There’s no such image in Escape From New York itself, if for no other reason than John Carpenter’s relatively low-budget 1981 film couldn’t afford the effect. But it’s a brilliant bit of shorthand that establishes the film’s New York as the most dangerous part of a world gone terribly wrong. (The decapitated Statue Of Liberty proved so effective an image that the 2008 horror film Cloverfield borrowed it for one of its most memorable scenes, then had to make the statue’s head bigger, in part to match expectations established by Jackson’s famous but wildly out-of-proportion painting.) Even though the poster promises spectacle the film can’t deliver, it’s impossible to feel cheated by Escape From New York, where post-cataclysmic Manhattan is the sort of place that could feature the head of Lady Liberty in the middle of the street, surrounded by bloodthirsty toughs who take no prisoners.

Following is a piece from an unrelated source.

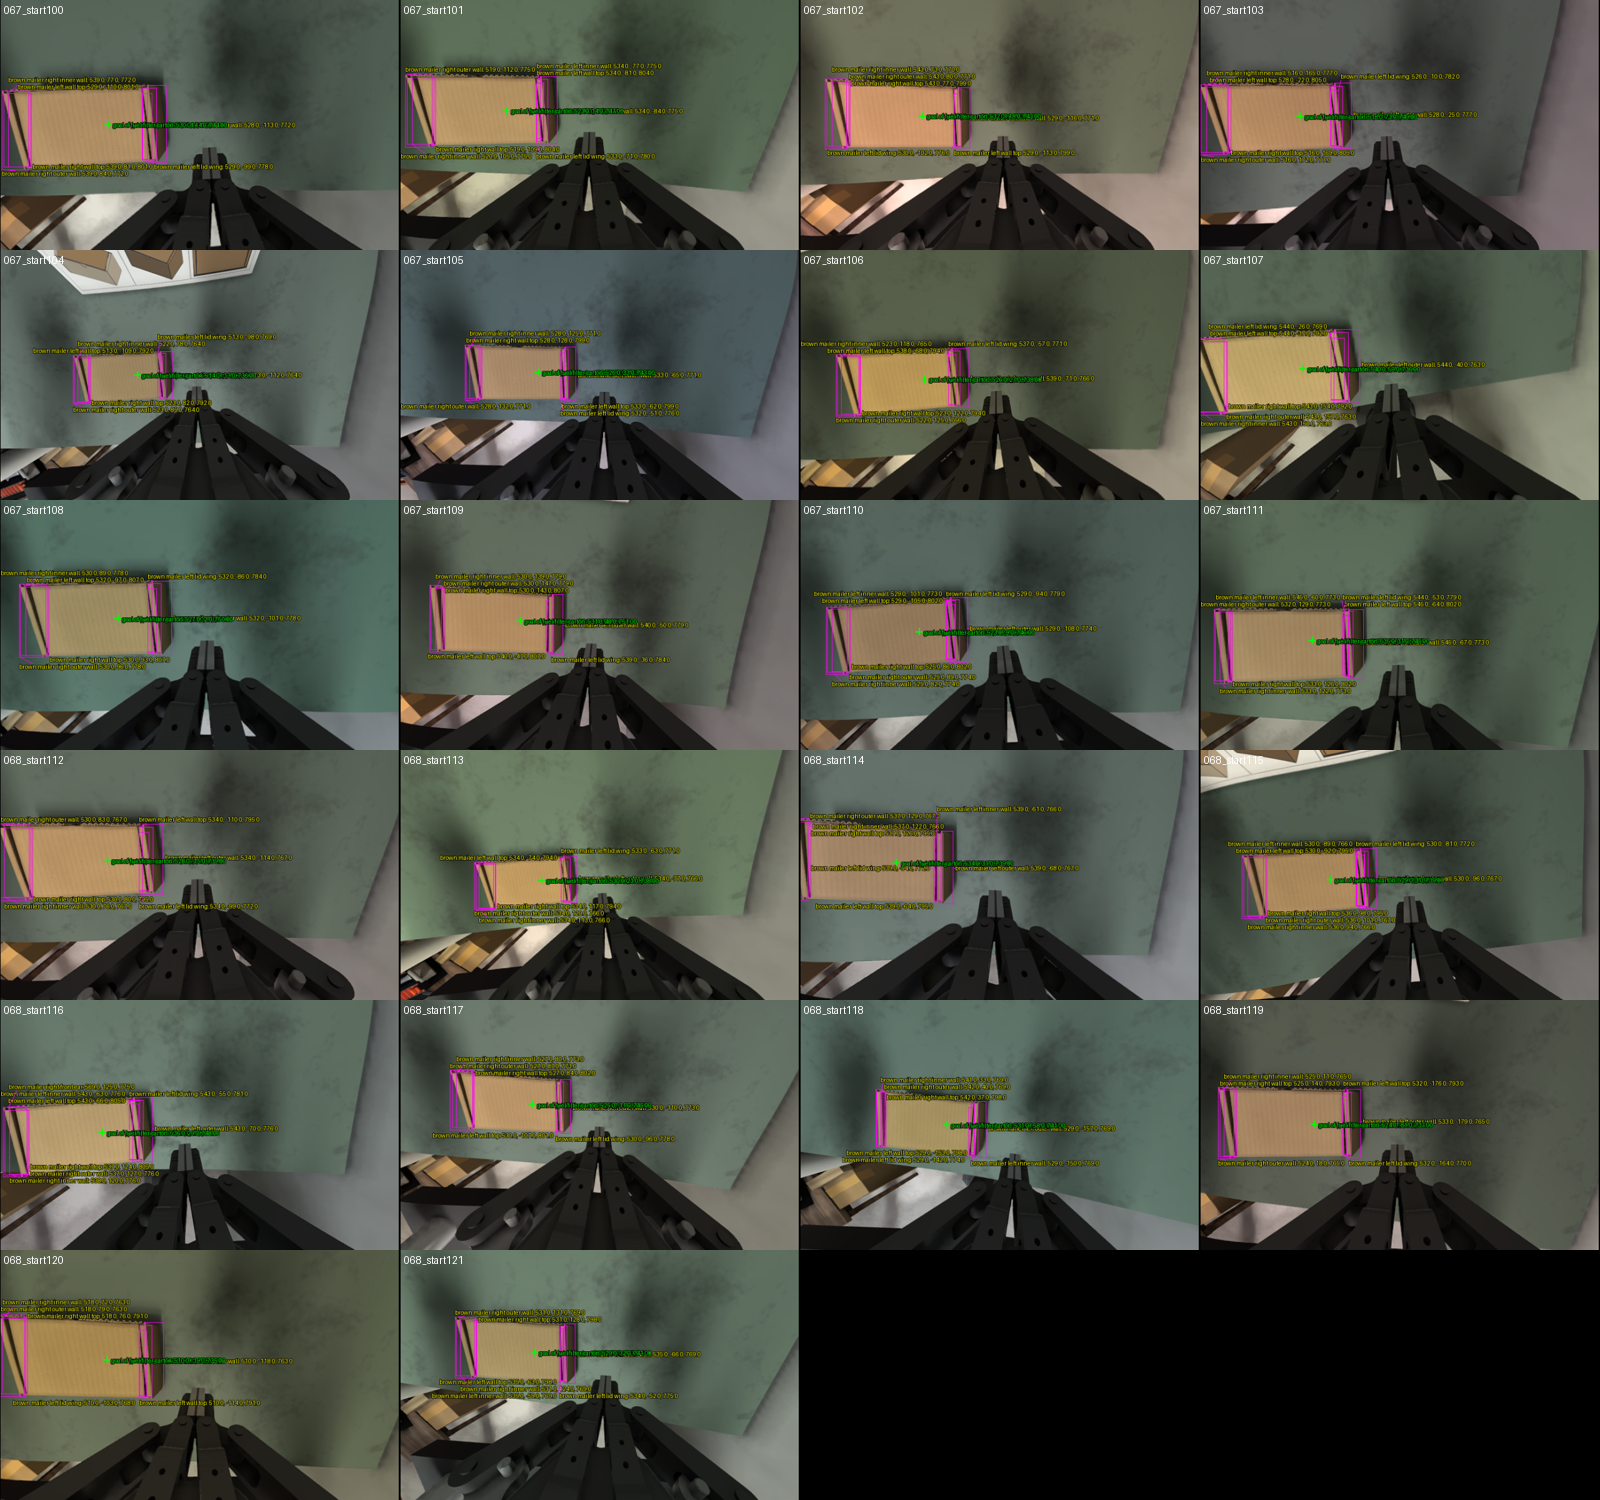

The tagline completes the picture: “1997. New York City is a walled maximum security prison. Breaking out is impossible. Breaking in is insane.” There’s little of New York itself in the film, though: Carpenter only shot one day of the film in New York itself, and that was on Liberty Island, where he captured a couple of shots beneath a fully intact Statue Of Liberty. But like the rest of the film’s America, Liberty Island has undergone an unpleasant metamorphosis. Redubbed “Liberty Island Security Control,” it’s become the home base of the New York Police Department, whose sole duty is to keep the inhabitants of the country’s only maximum-security facility where they belong. Because nobody wants what’s in there to make its way back to the mainland.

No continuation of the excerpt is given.